Verizon and Basic Math

January 8th, 2007

If someone asked you, “Do you know the difference between 0.002 dollars and 0.002 cents?” would you respond with a “yes” or a “no”? For me, it’s an immediate “yes”, as I imagine it is for most people (or so I hope). However, George Vaccaro has found out the hard way that some people simply do not know the difference.

The story, if you haven’t heard it by now, is that George, who is from the U.S., was in Canada and he had called Verizon inquiring what the fee would be per kilobyte (KB) while he was abroad. Verizon quoted him “0.002 cents per KB.” So George uses 35,893 KB in Canada and goes about his life. Upon returning home, he finds that Verizon has charged him $71 for his KB usage in Canada-a fee that equals 0.002 dollars.

To keep things short, George calls Verizon and informs them of this mistake.
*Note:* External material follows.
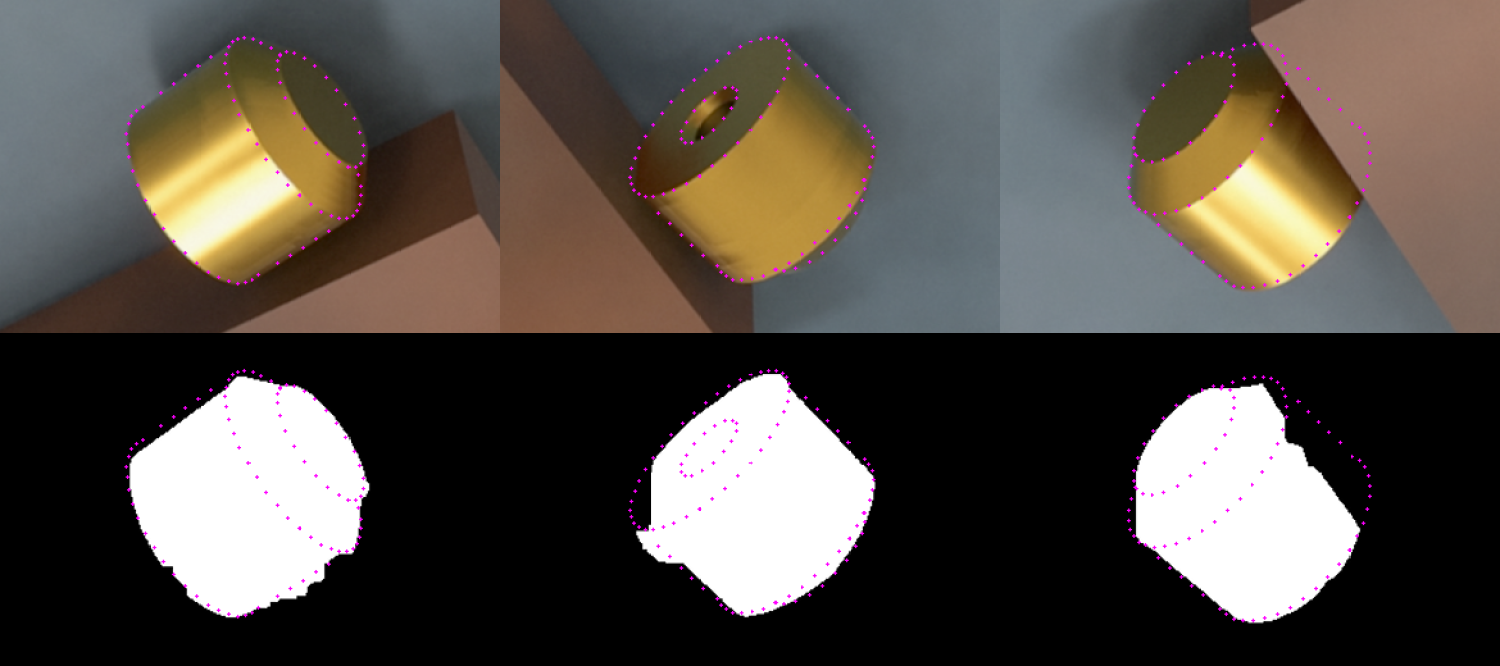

While on the phone, they confirm several times that the charge is “.002 cents per KB.” However, no one at Verizon seems to be able to tell the difference between 0.002 cents and 0.002 dollars. In fact, George recorded and posted the conversation he had with Verizon. It’s the most frustrating thing I’ve heard in a long time.

Why is it so frustrating? Because it should be very simple math. 0.002 dollars is equal to 0.2 cents, not 0.002 cents. Observe:

100 \times 0.002 = 0.2

See what I did there? I took 100 pennies (which is equal to 1 dollar) and multiplied it by 0.002. The result is moving the decimal place to the right two places, which gives me 0.2 cents. We can see right away that 0.2 cents-or 0.002 dollars-does not equal 0.002 cents.

The Verizon folks were simply taking 0.002 and multiplying it by 35,893, which returns 71.786-which they read to be 71 dollars and 79 cents. What they should have done is convert 0.002 cents to dollars, which would be 0.00002 dollars. If you take that number it multiply it by the KB usage you get what George should have been charged:

0.00002 \times 35893 = 0.71786

71 cents, not dollars (and Google agrees)!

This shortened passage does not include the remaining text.